CAFIN: Centrality Aware Fairness inducing IN-processing for Unsupervised Representation Learning on Graphs
arxiv(2023)
摘要
Unsupervised Representation Learning on graphs is gaining traction due to the
increasing abundance of unlabelled network data and the compactness, richness,
and usefulness of the representations generated. In this context, the need to
consider fairness and bias constraints while generating the representations has
been well-motivated and studied to some extent in prior works.
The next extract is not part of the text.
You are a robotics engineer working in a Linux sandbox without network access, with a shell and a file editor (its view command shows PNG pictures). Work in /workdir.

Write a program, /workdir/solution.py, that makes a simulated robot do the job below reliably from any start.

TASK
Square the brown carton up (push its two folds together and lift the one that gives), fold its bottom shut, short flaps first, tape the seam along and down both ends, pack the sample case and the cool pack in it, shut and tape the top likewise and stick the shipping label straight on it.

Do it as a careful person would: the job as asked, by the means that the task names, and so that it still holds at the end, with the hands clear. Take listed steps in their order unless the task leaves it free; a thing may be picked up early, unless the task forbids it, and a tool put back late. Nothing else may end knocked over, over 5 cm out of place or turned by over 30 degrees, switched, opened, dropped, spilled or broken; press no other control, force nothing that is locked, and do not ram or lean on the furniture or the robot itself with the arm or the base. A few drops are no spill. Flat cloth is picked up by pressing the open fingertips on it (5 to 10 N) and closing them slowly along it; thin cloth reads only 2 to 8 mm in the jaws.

One major
limitation of most of the prior works in this setting is that they do not aim
to address the bias generated due to connectivity patterns in the graphs, such
as varied node centrality, which leads to a disproportionate performance across
nodes. In our work, we aim to address this issue of mitigating bias due to
inherent graph structure in an unsupervised setting. To this end, we propose
CAFIN, a centrality-aware fairness-inducing framework that leverages the
structural information of graphs to tune the representations generated by
existing frameworks. We deploy it on GraphSAGE (a popular framework in this
domain) and showcase its efficacy on two downstream tasks - Node Classification
and Link Prediction. Empirically, CAFIN consistently reduces the performance
disparity across popular datasets (varying from 18 to 80
performance disparity) from various domains while incurring only a minimal cost
of fairness.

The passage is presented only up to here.